In this paper I present a summary of the behaviors different simple first order (single Level) systems exhibit.  The intention is to enable the reader to develop an intuitive feel for system structure by observing system behavior.

 

I review the behaviors of a simple accumulation and drain system (one Level and one Rate with no feedback).  I also summarize the behaviors of First Order Negative Feedback and Positive Feedback systems and their behaviors.

 

1.     Simple Accumulation System

 

A Simple Accumulation and Drain System is a system with one Level and one Rate with no feedback.

 

 

Simple Accumulation and Drain System

One Level and one Rate with no feedback

 

 

Equations

.

Initial Value of Level (units) = a number (units)

Level (units)

= Level (units) + Flow Rate (units/time) * dt (time)

Flow Rate (units/time)

= a number (units/time)

Solution Interval, dt (time) = a number (time)

 

 

 

Simple Accumulation and Drain System

Different Behaviors of the Simple Accumulation and Drain System

 

See Excel file.

 

2.     First Order Negative Feedback

 

A First Order Negative Feedback System is a system with a single Level.  The First Order Negative Feedback System may have a one or two rates. 

 

A First Order Negative Feedback system may have a Flow Rate that flows into the Level only or it may have a Flow Rate that flows out of the Level only.  A First Order Negative Feedback system  may also have two flow rates, one that flows into the Level and one that flows out of the Level.

 

Notice that the system structure of a First Order Negative Feedback system includes:

  1. a Target or Goal for the Level;

  2. the Delta or Gap: the difference between the Target and the Level; and

  3. a Time Constant - the time it takes the Rate to move the Level to the Target.

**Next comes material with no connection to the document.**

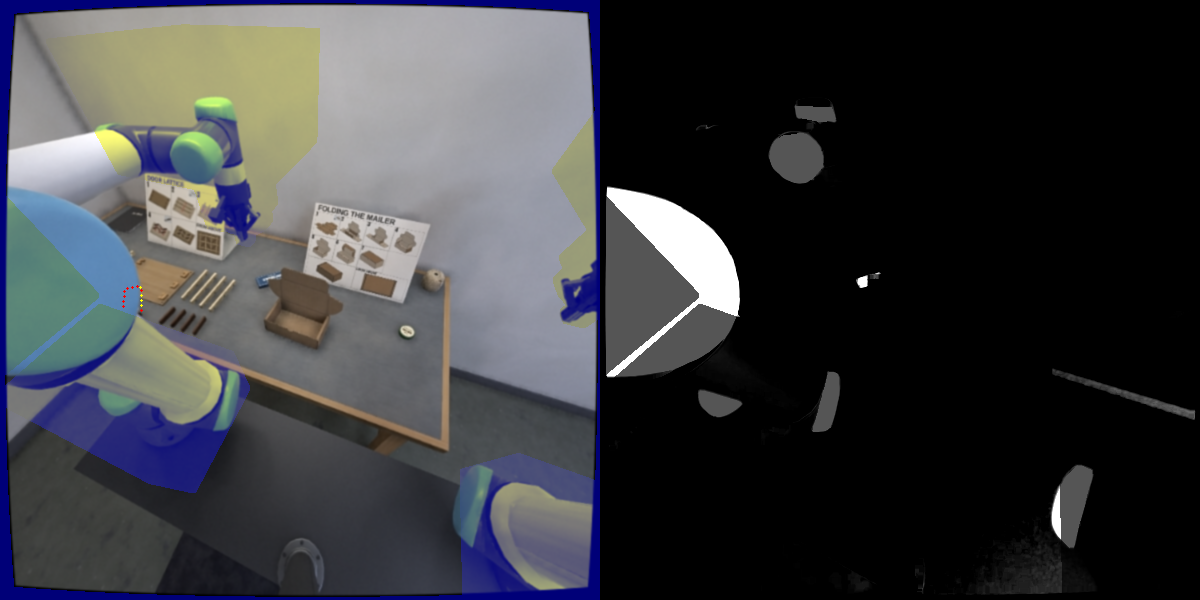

Negative Feedback systems act to decrease the Delta (Gap).

 

 

 

First Order Negative Feedback System

Flow Rate into the Level

 

Equations

.

Initial Value of Level (units) = a number (units)

Level (units)

= Level (units) + Inflow Rate (units/time) * dt (time)

Inflow Rate (units/time)

= Gap (units) / Time Constant (time)

Gap (units) = Target (units) - Level (units)
Target (units) = a number (units)
Time Constant (time) = a number (time)
Solution Interval, dt (time) = a number (time)

 

 

 

First Order Negative Feedback System

Flow Rate out of the Level

 

 

Equations

.

Initial Value of Level (units) = a number (units)

Level (units)

= Level (units) - Outflow Rate (units/time) * dt (time)

Outflow Rate (units/time)

= Gap (units) / Time Constant (time)

Gap (units) = Level (units) - Target (units)
Target (units) = a number (units)
Time Constant (time) = a number (time)
Solution Interval, dt (time) = a number (time)

 

 

 

First Order Negative Feedback System From Different Initial Conditions

 

Note: The above chart illustrates the different types

of behaviors we might expect from a First Order

Negative Feedback system.

 

The Level tracks the Target = 50 units.

 

See Excel file.

 

3.     First Order Positive Feedback

 

Positive Feedback is a mode of behavior in which system elements promote each others' growth.  First Order Positive Feedback Linear Systems exhibit exponential growth.

 

The Rate flows into the Level and increases the Level.  The Rate also increases as the Level increases.  The  Positive Feedback loop is a self-reinforcing loop.  It acts to increase the Delta (Gap).

 

 

 

First Order Positive Feedback System

Flow Rate into the Level

 

 

Equations

.

Initial Value of Level (units) = a number (units)

Level (units)

= Level (units) + Inflow Rate (units/time) * dt (time)

Inflow Rate (units/time)

= Level (units) * Gain (units/units/time) or

= Level (units) / Time Constant (time)

Gain (units/units/time)

= a number (units/units/time)

= 1 / Time Constant (1 / time)

Time Constant (time)

= a number (time)

= 1 / Gain (time)

Solution Interval, dt (time) = a number (time)

 

 

3.1    Behavior from Different Initial Conditions

 

 

 

Positive Feedback

Behavior From Different Initial Conditions

 

see Excel file.

 

 

3.2    Behavior for Different Gains at a Positive Initial Value

 

 

 

Positive Feedback

Behavior for Different Gains at a Positive Initial Value

Note: when the Gain is negative the behavior is asymptotic decay.

 

See Excel file.

 

 

3.3    Behavior for Different Gains at Negative Initial Value

 

 

 

Positive Feedback

Behavior for Different Gains at a Negative Initial Value.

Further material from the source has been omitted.